Re: Icons of program
- From: robert havoc pennington <rhpennin midway uchicago edu>
- To: gnome-list gnome org
- Subject: Re: Icons of program
- Date: Sat, 18 Apr 1998 16:00:17 -0500 (CDT)
(Note to no one in particular: some people seem to be missing that there
are already foo.desktop and .directory files which keep icon information,
among other things. See share/apps and libgnome/gnome-dentry.[hc].)
What about this idea: it would keep everything nice and simple if these
files and regular files simply weren't allowed to exist in the same
directory. That is, the .desktop files are "shortcuts," and are in their
own directory tree. Naive users should never even see the real file
system. If they create new files, Gnome will invisibly put the data
somewhere like ~/.gnome-stuff, and create a new .desktop entry. By
default, it shouldn't even be possible to view the real Unix file system
from gmc, only the tree of .desktop entries.

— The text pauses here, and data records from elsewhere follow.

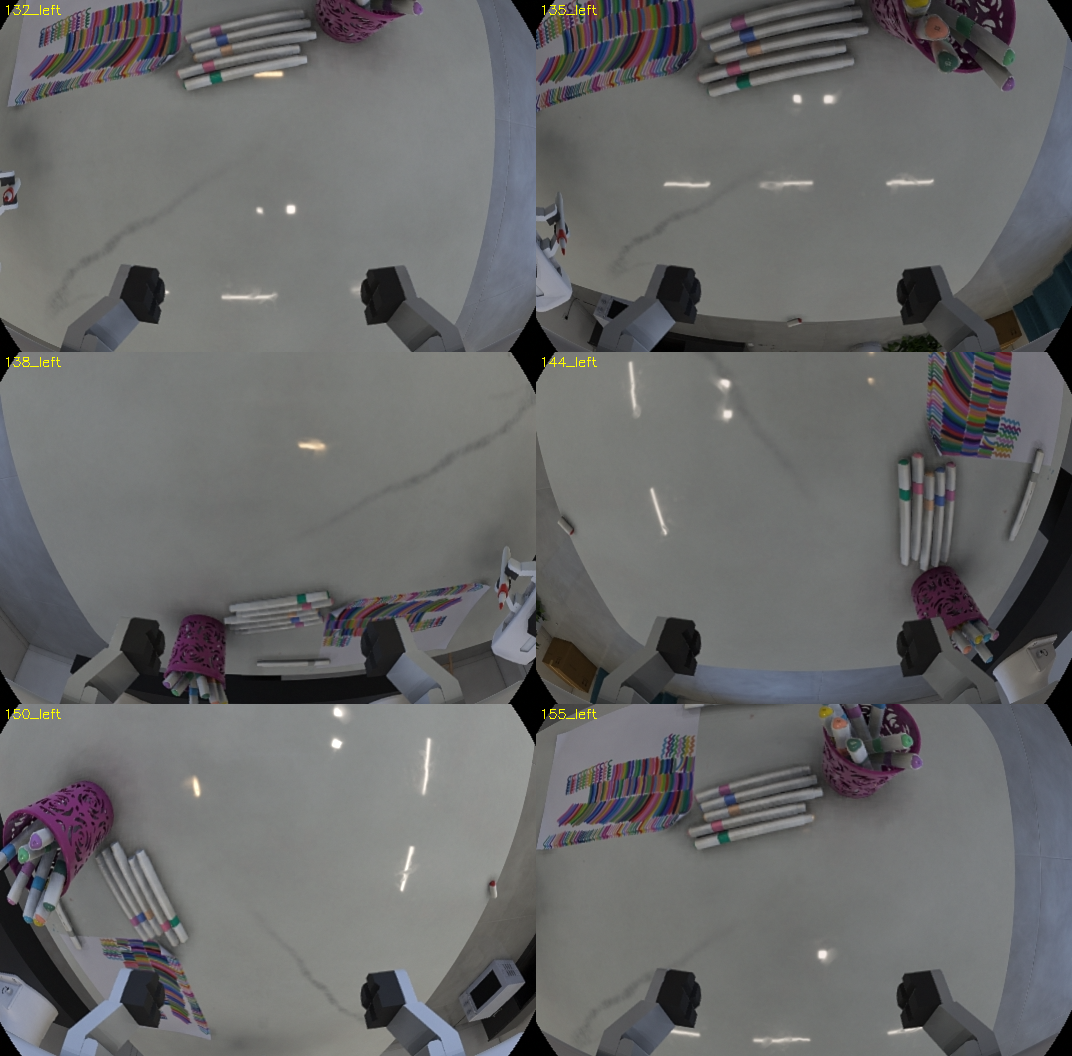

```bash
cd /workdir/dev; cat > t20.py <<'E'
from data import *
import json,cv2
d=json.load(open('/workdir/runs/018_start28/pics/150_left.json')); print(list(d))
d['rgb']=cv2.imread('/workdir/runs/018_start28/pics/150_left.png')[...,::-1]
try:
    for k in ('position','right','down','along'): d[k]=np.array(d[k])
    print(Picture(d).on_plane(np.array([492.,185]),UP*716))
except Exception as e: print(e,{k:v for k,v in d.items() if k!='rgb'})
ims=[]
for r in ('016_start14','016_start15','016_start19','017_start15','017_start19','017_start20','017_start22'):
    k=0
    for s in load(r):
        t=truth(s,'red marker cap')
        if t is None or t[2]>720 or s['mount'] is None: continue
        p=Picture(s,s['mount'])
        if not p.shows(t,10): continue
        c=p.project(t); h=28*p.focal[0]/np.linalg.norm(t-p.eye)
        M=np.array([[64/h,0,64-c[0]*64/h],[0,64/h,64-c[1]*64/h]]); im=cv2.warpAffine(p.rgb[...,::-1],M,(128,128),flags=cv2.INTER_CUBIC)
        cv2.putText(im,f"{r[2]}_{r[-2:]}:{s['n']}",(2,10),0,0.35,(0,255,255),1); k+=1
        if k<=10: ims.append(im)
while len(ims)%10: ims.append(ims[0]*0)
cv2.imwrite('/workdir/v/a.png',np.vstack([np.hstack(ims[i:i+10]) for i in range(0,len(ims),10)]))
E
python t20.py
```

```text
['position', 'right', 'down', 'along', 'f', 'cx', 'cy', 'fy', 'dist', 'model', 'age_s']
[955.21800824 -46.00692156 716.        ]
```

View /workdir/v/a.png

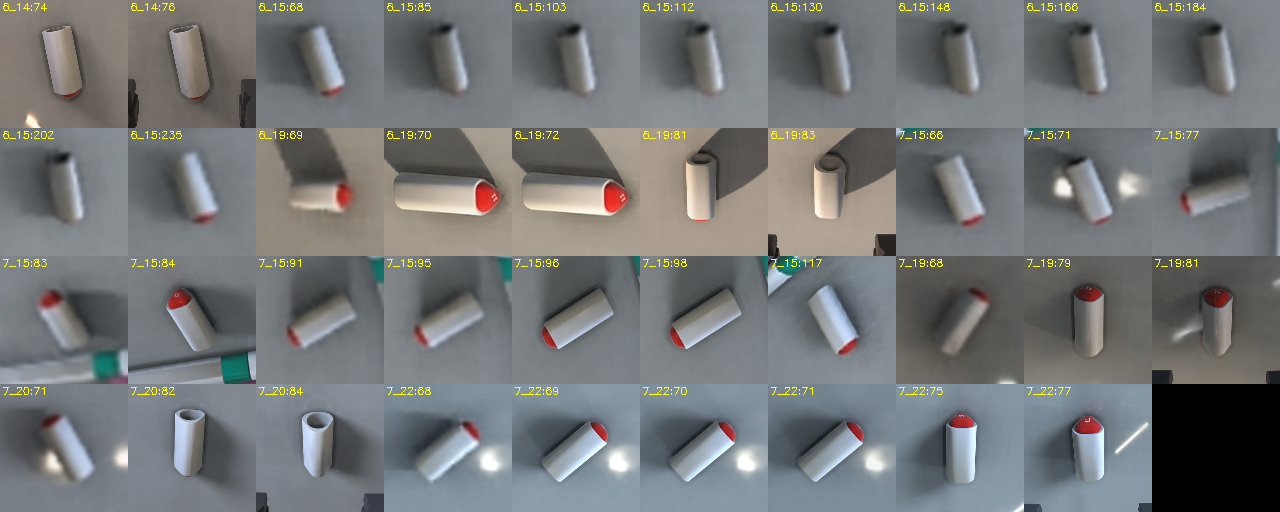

This is the only way I can think of to get rid of the complexity of the
Unix file system, without dropping ext2, or using hacks like changing cp.
And the complexity of the Unix file system *must* go away. People
shouldn't have to worry about /usr, /bin, etc. unless they are sysadmins,
and then they can put gmc in "advanced" mode or use the command line. A
global option can change gmc's mode and the eventual GnomeFileSelection
widget. But all most people really want to see are executables and their
data files.
I think BeOS does something to hide the full Unix directory tree, but I
don't remember exactly how it works. Windows is terrible in this respect.
Its file browsing is incredibly confusing (the solution being the Start
menu), but customizing the Start menu requires finding the correct
.exe in the file system. Also many tasks can't be performed from the start
menu. This is an example of a halfway solution, rather than a clean break
between the GUI system and the real implementation. Gnome should be a
whole new layer, not a more attractive interface to Unix, if it's
genuinely going to be easy to use.
I'm not sure this particular solution would work but something like it has
to happen IMO. The Unix fs with system dirs, symlinks, mount points, . and
.., dotfiles, etc. needs to be hidden.